The problem, as you are correct to point out, is that governments put their thumbs on the scale by creating money and setting some interest rates.
The hope is that world capitalism is sufficiently titanic and massive, that there are so many billions of invisible hands doing stuff...that governments are small in comparison and can't upset the scales too much. That seems to be happening, to my eye. Until it doesn't happen.
The “invisible hand” acquired $350/share from the GME “investors” who bought at $400.
Ghost of Igloi wrote:
The “invisible hand” acquired $350/share from the GME “investors” who bought at $400.
heh
we live in amazing times, don't we?
Historic of course, but the question remains is it “just madness?”
Ghost of Igloi wrote:The “invisible hand” acquired $350/share from the GME “investors” who bought at $400.
I wish I had invisible hands... :-)
Ghost of Igloi wrote:
Historic of course, but the question remains is it “just madness?”
to be fair, given the once-in-history emergence of billions of people from poverty around the world, we'd have to expect some unusual times in commerce and economics. I mean when the history of 1990-2020 is written, the astonishing rise in the wealth of the average human will be the #1 story.
Using pre-1990 standards to measure the current time of mass rise in living standards (plus tech) is probably not a fair. So what might seem madness might be rational. People have much, much more money now so, well, things should be different and *are* different.
agip wrote:
Ghost of Igloi wrote:
Historic of course, but the question remains is it “just madness?”
to be fair, given the once-in-history emergence of billions of people from poverty around the world, we'd have to expect some unusual times in commerce and economics. I mean when the history of 1990-2020 is written, the astonishing rise in the wealth of the average human will be the #1 story.
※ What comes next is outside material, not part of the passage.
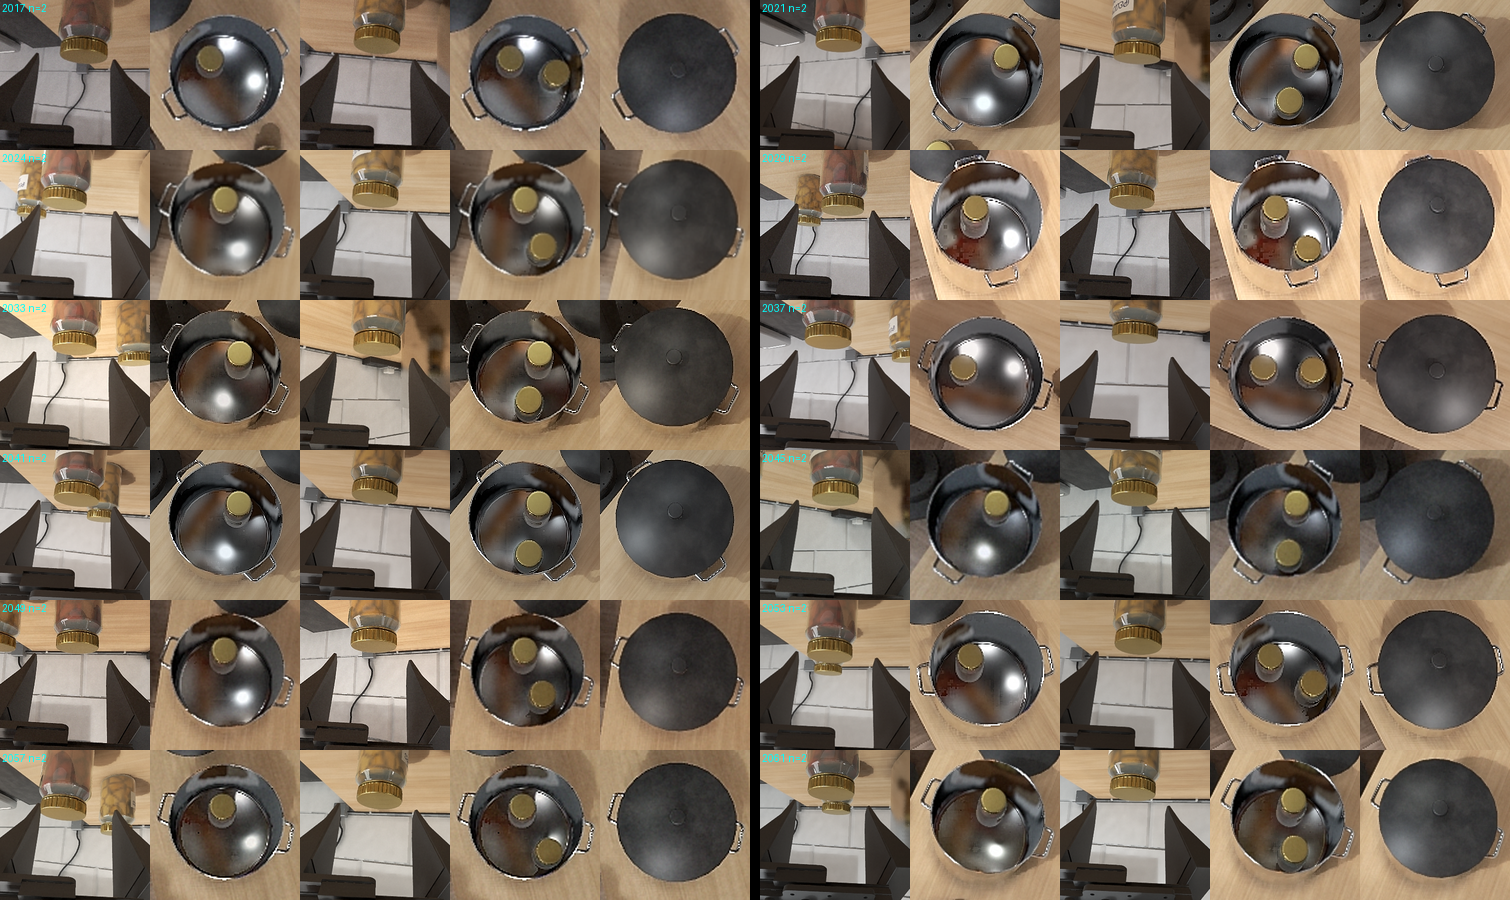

Using pre-1990 standards to measure the current time of mass rise in living standards (plus tech) is probably not a fair. So what might seem madness might be rational. People have much, much more money now so, well, things should be different and *are* different.
Well, you have totally ignored all the negativity: low growth, rising debt, manipulation of free markets, economic inequality....way too many problems too numerous to catalogue. The only proof of your comment ultimate outcome is a continued rising market. That said, as it rises the bizarre theories and evidence of unhinged thinking gets more expansive not less. But hey you are right, for the moment the proof is in the pudding.
Earnings Scorecard: For Q4 2020 (with 83% of the companies in the S&P 500 reporting actual results), 79% of S&P 500 companies have reported a positive EPS surprise and 77% have reported a positive revenue surprise. If 79% is the final percentage, it will mark the third-highest percentage of S&P 500 companies reporting a positive EPS surprise since FactSet began tracking this metric in 2008.
Earnie wrote:
Earnings Scorecard: For Q4 2020 (with 83% of the companies in the S&P 500 reporting actual results), 79% of S&P 500 companies have reported a positive EPS surprise and 77% have reported a positive revenue surprise. If 79% is the final percentage, it will mark the third-highest percentage of S&P 500 companies reporting a positive EPS surprise since FactSet began tracking this metric in 2008.
Funniest thing about your post is the S&P 500 GAAP EPS is 34% lower than a year ago and FactSet spins it as a positive. Well, I suppose that is why the market it up. Looking forward of course. ?
Tesla or Porsche? At least my bumper has never fallen off.